Last night, within a few hours we'd covered everything from the candidacy of Barack Obama to whether or not "Their Eyes Were Watching God" was a literary classic or trashy pulp romance. In between, we veered around updates in academia and the arts, in and out of a few near fights, raised and had to lower our volume many times.

I've been reading up on the Harlem Renaissance for the new novel, and the more I take in, the more I see them as we are today, a ring around a table at a bar, drinking, eating and smoking their way into ideas to change the world. Lately, as rents rise and brownstones give way to luxury towers, I've wondered how New York will stay a city of ideas, where those who discard the box will meet and mingle. Today it's down down downtown, below Houston and into an area on the Lower East Side overlooked in the 80s. As the city changes, so will the focus.

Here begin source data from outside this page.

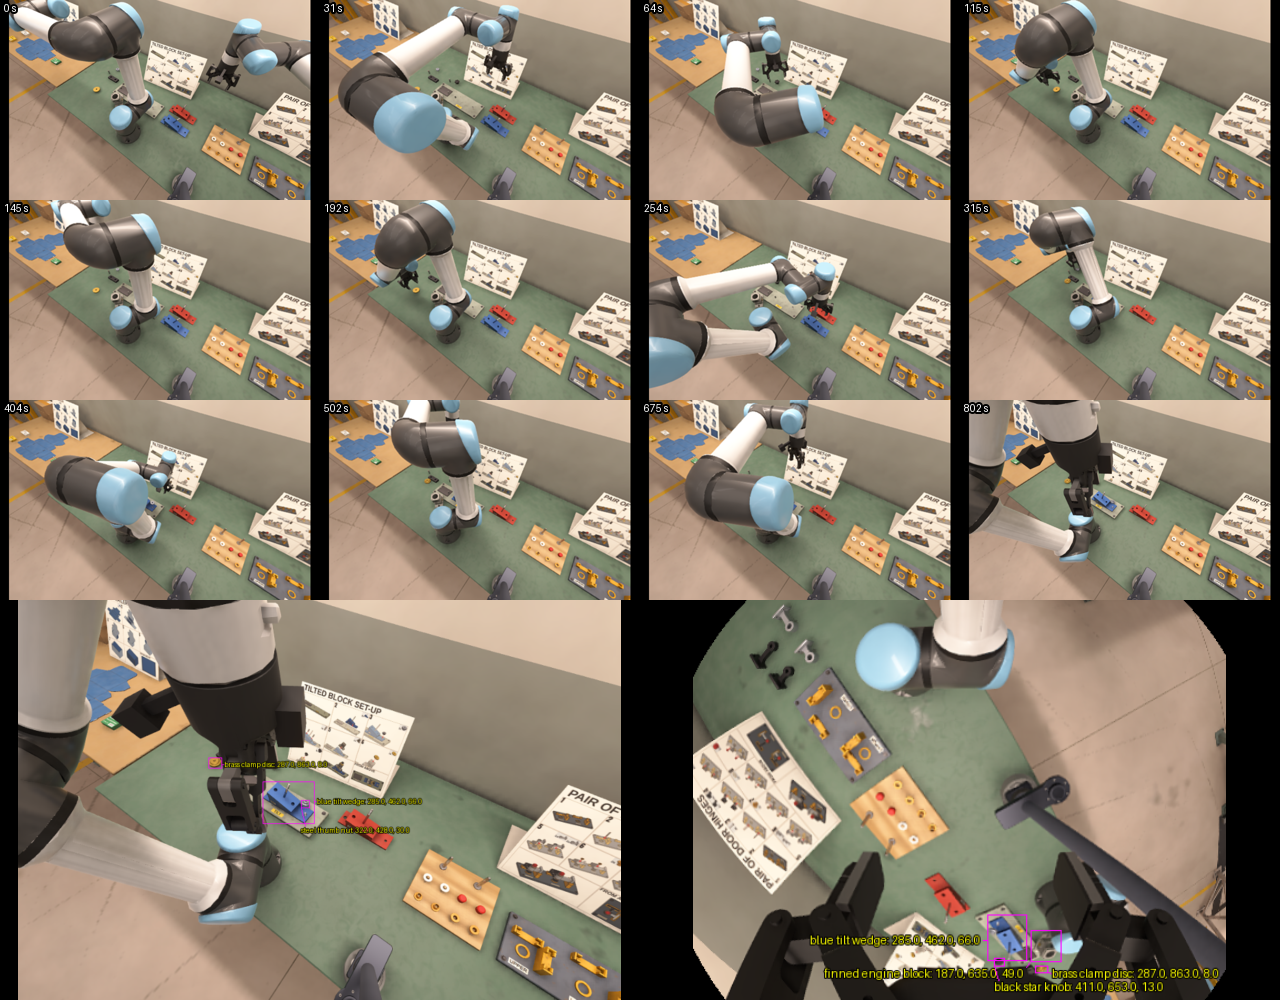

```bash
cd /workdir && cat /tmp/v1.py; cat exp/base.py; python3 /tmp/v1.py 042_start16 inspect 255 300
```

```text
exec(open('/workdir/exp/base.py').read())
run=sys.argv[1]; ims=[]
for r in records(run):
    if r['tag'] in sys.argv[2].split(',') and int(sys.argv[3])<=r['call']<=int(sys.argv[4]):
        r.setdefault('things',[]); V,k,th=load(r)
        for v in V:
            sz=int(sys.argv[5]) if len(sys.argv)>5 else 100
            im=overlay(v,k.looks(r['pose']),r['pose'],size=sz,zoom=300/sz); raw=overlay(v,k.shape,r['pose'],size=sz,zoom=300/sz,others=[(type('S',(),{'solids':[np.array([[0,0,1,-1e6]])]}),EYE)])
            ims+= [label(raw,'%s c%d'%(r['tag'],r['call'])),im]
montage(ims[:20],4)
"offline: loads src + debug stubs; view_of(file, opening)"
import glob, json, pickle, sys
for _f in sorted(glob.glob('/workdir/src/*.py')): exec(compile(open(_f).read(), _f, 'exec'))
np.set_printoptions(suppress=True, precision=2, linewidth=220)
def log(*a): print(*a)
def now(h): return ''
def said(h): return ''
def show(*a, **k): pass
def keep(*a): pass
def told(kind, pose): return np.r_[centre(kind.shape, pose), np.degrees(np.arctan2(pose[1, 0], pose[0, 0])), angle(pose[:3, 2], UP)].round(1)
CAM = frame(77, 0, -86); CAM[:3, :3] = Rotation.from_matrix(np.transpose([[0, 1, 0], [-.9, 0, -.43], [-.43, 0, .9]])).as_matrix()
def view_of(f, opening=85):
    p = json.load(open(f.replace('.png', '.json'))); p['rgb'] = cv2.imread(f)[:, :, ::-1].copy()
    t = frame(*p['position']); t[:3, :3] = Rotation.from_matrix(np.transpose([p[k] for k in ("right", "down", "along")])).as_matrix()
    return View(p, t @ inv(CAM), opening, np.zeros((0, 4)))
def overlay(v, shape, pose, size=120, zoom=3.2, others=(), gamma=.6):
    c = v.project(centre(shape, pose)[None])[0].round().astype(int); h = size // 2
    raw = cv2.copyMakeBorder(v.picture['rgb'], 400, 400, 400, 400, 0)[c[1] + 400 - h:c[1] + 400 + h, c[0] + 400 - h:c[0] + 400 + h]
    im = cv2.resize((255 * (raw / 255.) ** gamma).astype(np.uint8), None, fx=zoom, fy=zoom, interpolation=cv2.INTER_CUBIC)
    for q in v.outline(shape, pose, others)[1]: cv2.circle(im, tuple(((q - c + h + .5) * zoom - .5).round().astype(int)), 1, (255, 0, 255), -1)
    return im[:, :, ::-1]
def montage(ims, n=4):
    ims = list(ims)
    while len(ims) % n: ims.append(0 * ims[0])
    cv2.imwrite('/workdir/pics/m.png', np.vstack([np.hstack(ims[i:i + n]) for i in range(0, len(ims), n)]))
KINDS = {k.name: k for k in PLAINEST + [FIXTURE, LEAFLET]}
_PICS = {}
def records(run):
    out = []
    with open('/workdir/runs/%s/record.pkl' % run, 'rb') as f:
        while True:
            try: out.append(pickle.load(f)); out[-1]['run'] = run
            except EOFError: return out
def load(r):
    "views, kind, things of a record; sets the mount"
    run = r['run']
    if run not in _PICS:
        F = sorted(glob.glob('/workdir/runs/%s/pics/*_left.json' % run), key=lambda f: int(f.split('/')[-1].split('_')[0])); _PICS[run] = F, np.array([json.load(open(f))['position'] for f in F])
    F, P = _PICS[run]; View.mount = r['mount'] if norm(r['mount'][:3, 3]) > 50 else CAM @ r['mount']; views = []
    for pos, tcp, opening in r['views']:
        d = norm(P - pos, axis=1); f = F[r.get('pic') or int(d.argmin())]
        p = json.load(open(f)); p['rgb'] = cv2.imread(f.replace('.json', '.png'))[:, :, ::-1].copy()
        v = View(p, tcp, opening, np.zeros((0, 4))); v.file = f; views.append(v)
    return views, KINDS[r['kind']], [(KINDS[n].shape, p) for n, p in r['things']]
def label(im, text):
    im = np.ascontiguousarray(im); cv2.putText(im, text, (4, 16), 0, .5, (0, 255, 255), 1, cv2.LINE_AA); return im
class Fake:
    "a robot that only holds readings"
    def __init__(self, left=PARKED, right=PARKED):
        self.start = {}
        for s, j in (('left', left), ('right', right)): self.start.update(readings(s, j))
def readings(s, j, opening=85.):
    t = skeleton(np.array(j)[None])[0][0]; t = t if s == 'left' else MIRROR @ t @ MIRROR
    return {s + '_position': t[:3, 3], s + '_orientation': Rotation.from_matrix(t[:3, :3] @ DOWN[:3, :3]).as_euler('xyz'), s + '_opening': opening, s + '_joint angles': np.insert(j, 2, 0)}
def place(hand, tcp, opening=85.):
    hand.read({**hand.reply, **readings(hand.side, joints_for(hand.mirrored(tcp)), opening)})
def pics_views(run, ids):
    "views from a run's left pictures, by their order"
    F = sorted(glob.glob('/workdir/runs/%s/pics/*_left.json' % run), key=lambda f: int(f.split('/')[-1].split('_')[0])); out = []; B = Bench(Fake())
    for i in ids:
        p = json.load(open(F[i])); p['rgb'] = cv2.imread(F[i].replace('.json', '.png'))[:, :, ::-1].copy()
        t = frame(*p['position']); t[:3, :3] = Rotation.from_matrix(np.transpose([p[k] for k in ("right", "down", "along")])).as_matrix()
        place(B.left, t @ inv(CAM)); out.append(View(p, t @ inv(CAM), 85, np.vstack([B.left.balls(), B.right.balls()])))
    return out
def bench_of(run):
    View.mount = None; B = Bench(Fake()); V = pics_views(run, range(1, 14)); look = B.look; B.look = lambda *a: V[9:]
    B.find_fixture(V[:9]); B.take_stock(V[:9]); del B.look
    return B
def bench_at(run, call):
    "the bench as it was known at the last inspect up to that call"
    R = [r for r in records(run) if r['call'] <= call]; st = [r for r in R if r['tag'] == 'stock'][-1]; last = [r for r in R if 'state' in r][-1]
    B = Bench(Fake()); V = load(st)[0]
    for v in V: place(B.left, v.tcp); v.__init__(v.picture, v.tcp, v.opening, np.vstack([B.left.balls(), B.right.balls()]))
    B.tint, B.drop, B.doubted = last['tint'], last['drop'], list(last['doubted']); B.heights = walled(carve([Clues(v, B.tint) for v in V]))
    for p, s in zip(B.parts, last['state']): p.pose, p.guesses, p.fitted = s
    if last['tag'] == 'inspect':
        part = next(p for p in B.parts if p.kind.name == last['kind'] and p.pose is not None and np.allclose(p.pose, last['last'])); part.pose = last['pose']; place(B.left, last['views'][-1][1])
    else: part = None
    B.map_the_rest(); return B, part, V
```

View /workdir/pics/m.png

The youngest member of our party left to go home the greatest distance, out to Greenpoint. One day, as the Lower East Side continues to grow into midtown, he may find himself living in the heart of the art scene, and we may all have to commute out there to keep hope alive.

Wednesday, February 27, 2008

Life in a Dream


For the last three weeks they've been demolishing two buildings behind my home, so they can build more luxury condos in Brooklyn, because we have so few. I woke almost every morning at 7:30 or 8 in the morning to the sound of heavy machinery tearing down brick and cinderblock, digging up concrete floors. My cable was ripped out as a wall fell, despite calls to Time-Warner to warn them. I spent four days without internet or cable TV, and found myself floundering.

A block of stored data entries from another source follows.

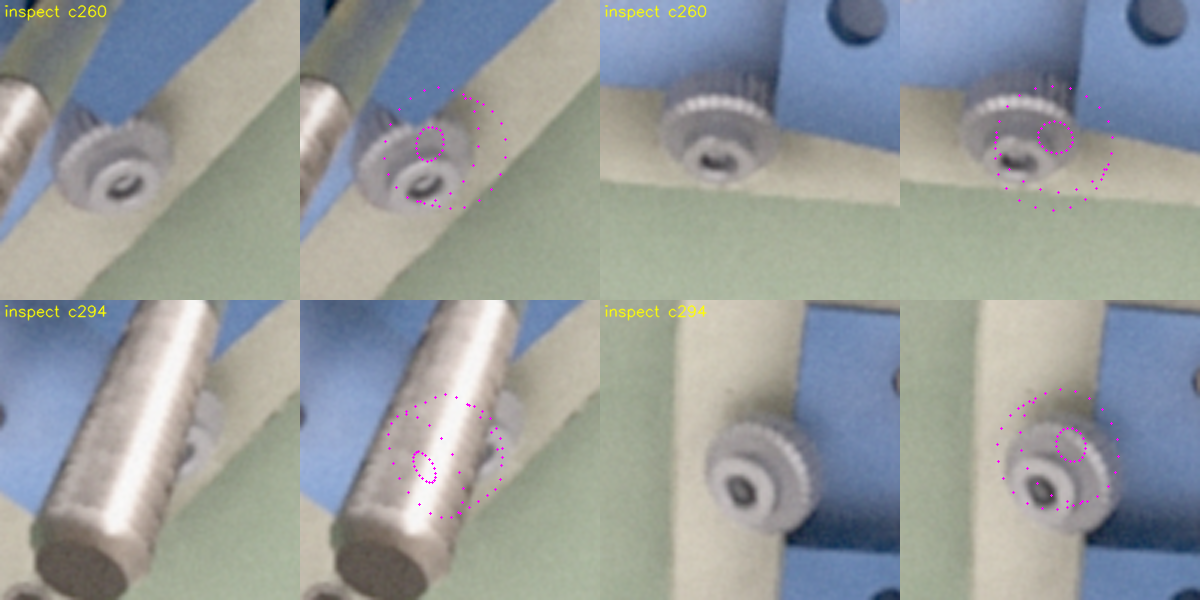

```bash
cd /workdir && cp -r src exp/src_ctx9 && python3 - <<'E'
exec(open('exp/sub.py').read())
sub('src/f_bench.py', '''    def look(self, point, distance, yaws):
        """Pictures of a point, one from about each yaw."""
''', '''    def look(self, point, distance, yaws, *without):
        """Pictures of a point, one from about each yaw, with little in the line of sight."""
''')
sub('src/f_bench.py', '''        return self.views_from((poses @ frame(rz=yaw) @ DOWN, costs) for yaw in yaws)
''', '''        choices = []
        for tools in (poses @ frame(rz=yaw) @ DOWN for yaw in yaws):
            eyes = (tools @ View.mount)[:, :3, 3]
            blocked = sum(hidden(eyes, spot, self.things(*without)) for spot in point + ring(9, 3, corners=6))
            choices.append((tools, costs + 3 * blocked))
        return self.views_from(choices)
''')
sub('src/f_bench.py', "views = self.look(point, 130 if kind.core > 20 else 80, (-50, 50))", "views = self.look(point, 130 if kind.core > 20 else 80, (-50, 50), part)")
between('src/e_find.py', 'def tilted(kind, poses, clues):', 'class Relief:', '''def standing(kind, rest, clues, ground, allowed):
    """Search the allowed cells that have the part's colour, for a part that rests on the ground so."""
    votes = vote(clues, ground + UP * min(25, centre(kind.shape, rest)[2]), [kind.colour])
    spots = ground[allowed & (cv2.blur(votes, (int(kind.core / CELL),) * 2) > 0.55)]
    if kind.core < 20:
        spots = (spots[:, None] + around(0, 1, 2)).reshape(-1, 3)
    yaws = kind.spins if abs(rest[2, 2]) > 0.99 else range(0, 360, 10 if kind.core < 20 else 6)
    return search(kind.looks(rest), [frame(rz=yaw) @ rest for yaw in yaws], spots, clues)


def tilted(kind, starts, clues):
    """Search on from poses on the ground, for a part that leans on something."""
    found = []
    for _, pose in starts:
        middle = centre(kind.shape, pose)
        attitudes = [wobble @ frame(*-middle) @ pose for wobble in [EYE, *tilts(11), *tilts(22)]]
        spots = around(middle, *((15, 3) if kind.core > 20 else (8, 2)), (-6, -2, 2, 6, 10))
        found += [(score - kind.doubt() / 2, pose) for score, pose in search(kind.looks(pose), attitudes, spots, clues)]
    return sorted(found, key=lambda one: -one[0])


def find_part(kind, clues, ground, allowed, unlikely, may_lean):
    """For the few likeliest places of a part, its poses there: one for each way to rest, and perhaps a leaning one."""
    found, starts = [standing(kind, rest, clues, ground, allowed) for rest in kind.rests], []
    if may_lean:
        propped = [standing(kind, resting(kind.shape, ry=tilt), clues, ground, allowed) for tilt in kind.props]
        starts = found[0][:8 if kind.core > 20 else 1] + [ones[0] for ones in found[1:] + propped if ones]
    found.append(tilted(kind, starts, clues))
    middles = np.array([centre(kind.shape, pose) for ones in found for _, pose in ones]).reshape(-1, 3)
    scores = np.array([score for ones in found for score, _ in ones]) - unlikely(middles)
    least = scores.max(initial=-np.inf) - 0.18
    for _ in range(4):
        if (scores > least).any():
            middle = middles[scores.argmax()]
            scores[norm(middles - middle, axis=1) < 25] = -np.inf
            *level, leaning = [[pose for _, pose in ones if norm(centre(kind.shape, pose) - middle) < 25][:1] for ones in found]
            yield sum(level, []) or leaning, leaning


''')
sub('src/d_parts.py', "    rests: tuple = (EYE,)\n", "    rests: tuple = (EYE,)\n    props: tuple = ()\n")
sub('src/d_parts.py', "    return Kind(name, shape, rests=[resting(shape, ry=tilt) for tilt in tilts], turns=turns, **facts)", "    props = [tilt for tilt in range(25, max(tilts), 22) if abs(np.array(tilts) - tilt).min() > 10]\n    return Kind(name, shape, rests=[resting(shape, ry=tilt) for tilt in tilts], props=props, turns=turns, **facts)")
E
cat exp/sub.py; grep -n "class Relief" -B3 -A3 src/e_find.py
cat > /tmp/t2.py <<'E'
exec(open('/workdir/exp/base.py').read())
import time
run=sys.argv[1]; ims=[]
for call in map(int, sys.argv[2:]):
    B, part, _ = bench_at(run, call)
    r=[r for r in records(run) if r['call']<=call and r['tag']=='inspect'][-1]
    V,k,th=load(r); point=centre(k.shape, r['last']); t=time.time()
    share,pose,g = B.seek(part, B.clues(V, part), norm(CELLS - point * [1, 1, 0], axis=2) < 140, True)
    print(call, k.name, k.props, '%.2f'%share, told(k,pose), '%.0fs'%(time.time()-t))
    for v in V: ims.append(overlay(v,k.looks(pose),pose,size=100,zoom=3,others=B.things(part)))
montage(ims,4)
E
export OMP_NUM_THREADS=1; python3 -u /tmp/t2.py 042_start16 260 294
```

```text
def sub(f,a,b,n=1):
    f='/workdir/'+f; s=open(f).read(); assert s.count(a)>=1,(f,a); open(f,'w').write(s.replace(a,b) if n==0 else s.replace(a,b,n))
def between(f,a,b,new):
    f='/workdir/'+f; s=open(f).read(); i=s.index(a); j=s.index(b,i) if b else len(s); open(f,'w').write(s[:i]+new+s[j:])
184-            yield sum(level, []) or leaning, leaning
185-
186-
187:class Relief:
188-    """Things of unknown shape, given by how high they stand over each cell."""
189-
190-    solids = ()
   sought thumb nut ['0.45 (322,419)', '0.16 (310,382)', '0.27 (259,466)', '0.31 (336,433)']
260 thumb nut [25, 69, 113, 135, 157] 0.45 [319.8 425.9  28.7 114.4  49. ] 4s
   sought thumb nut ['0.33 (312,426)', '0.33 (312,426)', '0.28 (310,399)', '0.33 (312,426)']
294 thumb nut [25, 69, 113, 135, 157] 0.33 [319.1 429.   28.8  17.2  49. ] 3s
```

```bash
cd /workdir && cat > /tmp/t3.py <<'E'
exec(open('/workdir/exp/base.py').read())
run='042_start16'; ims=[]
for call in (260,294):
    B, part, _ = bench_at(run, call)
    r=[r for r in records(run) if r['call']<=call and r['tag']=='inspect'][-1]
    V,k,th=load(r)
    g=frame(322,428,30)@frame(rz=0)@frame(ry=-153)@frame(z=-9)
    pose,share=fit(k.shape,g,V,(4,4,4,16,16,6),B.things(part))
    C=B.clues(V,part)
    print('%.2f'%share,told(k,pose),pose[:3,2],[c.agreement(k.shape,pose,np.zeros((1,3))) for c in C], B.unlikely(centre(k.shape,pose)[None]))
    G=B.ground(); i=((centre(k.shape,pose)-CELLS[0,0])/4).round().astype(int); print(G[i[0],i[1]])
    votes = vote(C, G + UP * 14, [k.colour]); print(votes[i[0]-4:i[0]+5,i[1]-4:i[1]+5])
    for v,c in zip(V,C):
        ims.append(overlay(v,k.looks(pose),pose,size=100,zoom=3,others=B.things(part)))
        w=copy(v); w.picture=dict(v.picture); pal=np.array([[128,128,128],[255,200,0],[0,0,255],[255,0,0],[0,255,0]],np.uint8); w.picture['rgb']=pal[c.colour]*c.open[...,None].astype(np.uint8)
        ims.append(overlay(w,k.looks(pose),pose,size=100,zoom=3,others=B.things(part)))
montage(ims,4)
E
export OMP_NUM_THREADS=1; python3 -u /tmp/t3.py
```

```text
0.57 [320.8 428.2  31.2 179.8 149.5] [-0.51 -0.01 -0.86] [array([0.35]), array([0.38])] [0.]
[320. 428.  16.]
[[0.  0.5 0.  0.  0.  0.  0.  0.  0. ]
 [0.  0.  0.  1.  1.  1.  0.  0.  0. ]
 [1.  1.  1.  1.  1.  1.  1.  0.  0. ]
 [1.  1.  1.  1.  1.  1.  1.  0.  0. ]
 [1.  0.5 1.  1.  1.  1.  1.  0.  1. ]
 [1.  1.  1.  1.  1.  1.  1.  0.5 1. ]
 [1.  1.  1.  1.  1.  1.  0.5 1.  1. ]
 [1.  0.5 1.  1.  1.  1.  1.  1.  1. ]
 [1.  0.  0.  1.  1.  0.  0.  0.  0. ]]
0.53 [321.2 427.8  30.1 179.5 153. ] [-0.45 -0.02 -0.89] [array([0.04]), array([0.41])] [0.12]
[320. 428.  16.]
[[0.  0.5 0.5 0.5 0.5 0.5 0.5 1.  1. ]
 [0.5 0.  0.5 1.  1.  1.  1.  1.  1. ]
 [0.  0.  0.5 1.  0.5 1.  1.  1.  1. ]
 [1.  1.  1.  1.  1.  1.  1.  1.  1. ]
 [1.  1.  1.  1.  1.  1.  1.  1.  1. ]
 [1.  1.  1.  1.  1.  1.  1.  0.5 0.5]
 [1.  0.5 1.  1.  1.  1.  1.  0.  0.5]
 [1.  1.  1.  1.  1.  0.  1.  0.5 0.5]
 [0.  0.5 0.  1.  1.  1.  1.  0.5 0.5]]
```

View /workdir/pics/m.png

I read books, I listened to music, but realized that we live in a sea of media distraction that hooks us like a drug. Deprived of it I fell into a kind of dream state, lost in time without my shows to tell me when I was, cut off from e-mail and the web. After a few days I withdrew enough to remember that there had been a time when I'd lived without any of these things, with a 12" Sony and only broadcast channels turned on only when something I REALLY NEEDED TO SEE was on, not just because it was there.

They finished tearing down the wall and Time-Warner finally came out and reconnected me. I turned in my old standard box I was told wouldn't work after February 28th, and when I hooked up my new digital box I got hundreds of options I hadn't had before. I spent a day locked to the screen like a baby to a teat, sucked in the clean new imagery like a man who had recently regained his sight and wanted to see as much as possible in case he lost it again.

In the next few days, I found myself more and more annoyed by the intrusion. The days without seemed like a distant dream once the cable was back up, but once I had it for a while, I found myself returning to my days of deprivation, now seen as freedom. I turned the TV off instead of desperately grazing for something, anything worth more than five minutes of my attention. I listened to music, wrote and read. In writing this I realize I don't need the TV, much as I love pop culture. I tasted a freedom I'd lost and am looking to regain. The writer's strike had stopped me from watching my two soaps, as they were reduced to hollow puppetry and wooden words. Now I see that bad scab writing and months of reality shows and reruns have soured me on my milk, and I seek nutrition elsewhere.

Where better to look than within? I fall back into my new book, I read my research and find that Zora Neale Hurston's collections of folk tales are far more entertaining than syndicated sitcoms and reality shows. I take them and other research and play with the pieces, assembling them into my own entertainment. Like warm water, it envelopes me and I float in a dream of my own making. I remember the name of a band -- "Kill Your Television" -- and suddenly I get it.